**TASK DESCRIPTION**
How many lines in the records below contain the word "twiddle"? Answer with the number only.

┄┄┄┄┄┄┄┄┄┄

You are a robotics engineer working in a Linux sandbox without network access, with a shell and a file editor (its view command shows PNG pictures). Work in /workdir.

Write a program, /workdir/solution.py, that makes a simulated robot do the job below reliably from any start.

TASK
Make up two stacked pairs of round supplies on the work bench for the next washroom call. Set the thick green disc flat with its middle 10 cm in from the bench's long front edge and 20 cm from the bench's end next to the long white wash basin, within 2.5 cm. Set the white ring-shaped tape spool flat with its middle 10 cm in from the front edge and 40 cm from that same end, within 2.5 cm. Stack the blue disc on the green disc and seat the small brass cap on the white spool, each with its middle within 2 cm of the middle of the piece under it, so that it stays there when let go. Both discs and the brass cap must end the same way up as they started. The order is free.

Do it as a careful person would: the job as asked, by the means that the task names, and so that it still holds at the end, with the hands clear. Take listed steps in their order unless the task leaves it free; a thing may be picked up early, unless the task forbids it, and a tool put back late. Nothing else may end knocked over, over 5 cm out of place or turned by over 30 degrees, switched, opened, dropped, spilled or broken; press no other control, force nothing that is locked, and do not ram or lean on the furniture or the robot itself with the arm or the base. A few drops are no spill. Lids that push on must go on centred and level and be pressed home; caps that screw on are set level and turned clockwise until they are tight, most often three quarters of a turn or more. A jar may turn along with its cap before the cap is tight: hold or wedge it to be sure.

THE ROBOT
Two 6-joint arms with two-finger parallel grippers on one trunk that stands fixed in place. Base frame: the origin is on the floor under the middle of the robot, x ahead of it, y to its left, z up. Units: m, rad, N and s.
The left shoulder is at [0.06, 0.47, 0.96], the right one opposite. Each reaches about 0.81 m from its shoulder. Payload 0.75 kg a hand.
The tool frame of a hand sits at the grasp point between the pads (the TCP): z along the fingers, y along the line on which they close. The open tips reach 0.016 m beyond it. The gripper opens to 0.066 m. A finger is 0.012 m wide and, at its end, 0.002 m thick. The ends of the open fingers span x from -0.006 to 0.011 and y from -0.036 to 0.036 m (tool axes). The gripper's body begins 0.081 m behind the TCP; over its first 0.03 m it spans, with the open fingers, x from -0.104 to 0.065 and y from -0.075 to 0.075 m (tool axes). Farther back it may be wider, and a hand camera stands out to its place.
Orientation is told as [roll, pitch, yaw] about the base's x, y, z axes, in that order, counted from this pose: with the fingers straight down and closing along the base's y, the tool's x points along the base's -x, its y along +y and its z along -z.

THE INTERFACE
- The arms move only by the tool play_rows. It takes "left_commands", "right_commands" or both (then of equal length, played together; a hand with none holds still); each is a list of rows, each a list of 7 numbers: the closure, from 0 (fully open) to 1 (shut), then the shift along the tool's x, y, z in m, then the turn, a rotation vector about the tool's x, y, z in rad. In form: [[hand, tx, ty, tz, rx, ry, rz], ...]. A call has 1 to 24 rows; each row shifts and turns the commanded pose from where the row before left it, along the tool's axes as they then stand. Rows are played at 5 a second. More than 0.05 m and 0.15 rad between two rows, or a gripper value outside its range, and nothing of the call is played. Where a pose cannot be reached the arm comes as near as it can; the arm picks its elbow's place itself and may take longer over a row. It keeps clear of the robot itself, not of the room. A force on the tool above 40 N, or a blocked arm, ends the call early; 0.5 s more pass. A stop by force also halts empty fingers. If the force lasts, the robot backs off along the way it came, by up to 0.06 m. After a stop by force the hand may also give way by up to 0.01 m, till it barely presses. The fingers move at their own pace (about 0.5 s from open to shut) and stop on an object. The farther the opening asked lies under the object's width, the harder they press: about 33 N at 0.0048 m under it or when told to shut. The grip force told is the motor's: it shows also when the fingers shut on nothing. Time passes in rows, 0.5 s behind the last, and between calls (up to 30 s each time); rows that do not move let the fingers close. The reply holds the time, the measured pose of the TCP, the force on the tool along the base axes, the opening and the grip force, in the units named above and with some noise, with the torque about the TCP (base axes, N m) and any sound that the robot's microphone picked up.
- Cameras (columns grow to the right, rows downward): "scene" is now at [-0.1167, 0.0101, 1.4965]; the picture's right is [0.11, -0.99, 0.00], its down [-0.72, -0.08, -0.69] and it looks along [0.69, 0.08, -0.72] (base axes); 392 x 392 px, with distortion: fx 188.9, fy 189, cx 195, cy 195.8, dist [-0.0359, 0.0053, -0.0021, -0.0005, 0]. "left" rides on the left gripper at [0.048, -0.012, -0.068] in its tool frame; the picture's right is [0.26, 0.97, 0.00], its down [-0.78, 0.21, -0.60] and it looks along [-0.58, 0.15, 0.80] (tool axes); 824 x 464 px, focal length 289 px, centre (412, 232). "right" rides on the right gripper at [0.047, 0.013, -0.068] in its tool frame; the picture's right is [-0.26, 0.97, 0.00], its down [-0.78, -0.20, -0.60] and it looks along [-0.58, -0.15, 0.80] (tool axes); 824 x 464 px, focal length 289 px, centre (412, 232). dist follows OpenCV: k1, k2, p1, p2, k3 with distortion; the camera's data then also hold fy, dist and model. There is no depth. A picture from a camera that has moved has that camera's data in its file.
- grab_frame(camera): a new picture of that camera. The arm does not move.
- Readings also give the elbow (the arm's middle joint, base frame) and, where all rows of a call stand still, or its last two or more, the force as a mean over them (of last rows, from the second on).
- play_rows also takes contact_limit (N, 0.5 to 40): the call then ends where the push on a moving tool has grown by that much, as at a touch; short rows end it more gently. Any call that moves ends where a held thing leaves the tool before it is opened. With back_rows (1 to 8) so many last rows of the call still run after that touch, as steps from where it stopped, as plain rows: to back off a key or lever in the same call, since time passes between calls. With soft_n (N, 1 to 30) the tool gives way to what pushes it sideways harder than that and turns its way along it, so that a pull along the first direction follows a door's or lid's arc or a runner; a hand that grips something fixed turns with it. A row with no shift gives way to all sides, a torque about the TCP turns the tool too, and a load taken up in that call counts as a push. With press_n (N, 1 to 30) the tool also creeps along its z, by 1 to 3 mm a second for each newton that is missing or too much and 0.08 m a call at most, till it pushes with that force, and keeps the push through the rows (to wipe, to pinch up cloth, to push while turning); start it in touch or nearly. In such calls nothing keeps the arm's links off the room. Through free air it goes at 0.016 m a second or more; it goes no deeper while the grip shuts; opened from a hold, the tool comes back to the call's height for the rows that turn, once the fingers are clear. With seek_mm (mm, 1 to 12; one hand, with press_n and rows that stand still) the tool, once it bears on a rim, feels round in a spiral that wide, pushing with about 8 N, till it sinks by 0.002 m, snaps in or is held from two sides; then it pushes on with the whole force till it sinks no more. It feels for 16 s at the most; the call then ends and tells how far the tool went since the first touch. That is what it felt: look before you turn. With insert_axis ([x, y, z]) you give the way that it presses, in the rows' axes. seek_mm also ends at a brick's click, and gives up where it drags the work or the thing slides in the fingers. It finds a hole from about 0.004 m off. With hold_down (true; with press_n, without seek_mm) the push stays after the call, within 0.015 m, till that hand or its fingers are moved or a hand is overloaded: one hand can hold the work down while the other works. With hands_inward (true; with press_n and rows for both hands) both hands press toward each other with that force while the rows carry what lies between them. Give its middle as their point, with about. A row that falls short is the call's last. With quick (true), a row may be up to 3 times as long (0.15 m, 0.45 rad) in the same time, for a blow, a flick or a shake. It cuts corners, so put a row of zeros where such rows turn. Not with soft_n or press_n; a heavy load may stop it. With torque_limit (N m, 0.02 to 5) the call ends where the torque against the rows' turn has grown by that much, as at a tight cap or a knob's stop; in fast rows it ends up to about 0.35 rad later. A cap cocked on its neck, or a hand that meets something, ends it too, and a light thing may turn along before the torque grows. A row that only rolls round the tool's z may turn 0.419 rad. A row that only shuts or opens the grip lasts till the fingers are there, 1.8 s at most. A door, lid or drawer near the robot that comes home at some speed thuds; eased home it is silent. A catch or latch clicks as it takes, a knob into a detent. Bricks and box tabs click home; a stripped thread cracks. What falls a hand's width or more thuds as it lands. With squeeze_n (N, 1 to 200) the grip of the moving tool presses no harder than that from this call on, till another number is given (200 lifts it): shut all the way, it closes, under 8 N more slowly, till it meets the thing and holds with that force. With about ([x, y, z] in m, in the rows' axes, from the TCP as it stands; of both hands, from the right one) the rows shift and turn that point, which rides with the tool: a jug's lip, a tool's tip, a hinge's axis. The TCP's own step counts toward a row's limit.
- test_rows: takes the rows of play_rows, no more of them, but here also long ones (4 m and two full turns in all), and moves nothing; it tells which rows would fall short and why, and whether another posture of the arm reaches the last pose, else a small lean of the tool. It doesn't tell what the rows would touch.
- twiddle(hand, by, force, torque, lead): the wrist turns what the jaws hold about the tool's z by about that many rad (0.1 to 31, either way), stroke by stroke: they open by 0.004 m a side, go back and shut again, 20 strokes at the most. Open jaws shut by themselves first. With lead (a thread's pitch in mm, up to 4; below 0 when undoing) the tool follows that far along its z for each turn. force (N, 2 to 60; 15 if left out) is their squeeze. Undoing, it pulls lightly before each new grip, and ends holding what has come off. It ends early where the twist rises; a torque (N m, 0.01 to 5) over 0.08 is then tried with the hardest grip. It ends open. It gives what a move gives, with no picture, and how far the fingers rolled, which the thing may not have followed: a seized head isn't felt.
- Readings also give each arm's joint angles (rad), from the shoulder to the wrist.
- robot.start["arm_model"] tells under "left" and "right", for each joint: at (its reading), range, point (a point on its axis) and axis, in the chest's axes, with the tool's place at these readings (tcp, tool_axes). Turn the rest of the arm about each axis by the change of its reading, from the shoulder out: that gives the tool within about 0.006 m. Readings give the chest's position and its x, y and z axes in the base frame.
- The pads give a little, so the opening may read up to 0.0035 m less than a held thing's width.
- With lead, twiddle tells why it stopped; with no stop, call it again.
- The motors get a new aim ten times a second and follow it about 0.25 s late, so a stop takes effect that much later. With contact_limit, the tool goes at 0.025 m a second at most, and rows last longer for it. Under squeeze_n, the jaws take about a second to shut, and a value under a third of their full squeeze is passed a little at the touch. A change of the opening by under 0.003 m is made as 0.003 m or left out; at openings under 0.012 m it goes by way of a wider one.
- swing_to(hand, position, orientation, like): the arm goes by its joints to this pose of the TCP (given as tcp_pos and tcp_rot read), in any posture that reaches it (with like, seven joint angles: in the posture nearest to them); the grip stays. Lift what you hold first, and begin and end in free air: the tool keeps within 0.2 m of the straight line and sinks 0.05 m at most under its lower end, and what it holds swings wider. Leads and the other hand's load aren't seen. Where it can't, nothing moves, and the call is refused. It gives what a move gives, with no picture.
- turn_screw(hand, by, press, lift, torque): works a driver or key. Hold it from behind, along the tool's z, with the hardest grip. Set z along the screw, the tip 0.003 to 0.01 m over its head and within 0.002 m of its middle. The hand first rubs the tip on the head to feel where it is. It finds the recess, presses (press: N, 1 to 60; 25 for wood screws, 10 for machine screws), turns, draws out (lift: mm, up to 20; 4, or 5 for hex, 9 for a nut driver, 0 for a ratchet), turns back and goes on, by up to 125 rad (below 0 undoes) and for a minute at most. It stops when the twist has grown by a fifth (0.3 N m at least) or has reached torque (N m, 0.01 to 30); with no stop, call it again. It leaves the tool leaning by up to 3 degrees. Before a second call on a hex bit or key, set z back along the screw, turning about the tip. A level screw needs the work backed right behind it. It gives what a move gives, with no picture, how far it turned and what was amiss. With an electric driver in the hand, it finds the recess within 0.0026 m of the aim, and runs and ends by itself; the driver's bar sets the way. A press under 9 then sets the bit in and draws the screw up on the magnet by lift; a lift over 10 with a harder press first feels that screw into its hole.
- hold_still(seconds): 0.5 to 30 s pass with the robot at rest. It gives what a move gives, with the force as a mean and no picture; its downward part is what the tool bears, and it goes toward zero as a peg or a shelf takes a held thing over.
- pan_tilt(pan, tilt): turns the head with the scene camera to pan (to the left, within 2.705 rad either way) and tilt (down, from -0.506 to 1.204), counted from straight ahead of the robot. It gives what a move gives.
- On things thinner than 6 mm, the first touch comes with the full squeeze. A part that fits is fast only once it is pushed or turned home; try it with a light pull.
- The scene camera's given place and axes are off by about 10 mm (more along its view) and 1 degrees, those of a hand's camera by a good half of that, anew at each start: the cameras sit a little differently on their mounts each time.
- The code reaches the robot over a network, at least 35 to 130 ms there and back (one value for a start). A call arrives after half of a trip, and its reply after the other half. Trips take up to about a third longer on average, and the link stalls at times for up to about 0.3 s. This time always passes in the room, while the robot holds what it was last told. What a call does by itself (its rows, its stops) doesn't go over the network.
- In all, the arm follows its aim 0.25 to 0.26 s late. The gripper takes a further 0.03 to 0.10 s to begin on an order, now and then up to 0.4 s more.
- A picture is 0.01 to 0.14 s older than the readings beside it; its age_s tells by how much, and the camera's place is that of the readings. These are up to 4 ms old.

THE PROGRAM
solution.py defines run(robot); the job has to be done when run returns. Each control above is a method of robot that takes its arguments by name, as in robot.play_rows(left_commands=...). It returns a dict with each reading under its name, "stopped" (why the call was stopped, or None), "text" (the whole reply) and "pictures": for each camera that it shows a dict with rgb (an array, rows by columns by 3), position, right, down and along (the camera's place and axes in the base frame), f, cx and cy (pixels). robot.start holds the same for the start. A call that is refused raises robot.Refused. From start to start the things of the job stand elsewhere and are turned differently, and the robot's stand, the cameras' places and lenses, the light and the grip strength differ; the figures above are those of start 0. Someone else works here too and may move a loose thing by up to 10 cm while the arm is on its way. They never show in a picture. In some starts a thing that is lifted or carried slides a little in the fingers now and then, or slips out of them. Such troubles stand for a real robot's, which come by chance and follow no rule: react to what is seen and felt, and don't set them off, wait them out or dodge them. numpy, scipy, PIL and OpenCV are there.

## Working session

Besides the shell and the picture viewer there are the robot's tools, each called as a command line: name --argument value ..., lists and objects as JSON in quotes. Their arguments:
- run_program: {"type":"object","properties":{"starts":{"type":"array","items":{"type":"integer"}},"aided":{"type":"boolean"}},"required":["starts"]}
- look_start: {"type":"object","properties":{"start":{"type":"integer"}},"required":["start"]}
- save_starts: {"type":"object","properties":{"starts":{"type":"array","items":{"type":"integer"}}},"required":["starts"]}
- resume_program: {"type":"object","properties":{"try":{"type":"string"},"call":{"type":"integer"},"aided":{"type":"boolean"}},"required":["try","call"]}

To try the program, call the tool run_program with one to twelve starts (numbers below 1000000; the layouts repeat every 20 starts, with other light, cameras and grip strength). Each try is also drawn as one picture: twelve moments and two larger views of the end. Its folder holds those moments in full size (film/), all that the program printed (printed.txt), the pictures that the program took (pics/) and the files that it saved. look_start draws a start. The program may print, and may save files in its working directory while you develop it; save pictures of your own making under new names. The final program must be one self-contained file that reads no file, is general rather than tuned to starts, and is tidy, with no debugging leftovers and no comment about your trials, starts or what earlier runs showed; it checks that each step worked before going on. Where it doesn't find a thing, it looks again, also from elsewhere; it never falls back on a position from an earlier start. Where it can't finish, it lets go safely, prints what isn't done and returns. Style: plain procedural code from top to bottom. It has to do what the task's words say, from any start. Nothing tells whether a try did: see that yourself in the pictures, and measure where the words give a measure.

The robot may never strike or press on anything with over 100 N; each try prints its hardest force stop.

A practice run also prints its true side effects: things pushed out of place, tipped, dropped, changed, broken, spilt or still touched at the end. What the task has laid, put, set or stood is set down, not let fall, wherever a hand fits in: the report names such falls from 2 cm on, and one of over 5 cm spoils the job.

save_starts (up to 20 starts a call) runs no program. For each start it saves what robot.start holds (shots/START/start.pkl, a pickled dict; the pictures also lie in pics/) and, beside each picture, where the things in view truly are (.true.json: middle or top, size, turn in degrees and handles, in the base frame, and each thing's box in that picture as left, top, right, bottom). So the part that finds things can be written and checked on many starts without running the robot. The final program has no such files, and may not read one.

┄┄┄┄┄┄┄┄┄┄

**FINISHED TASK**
2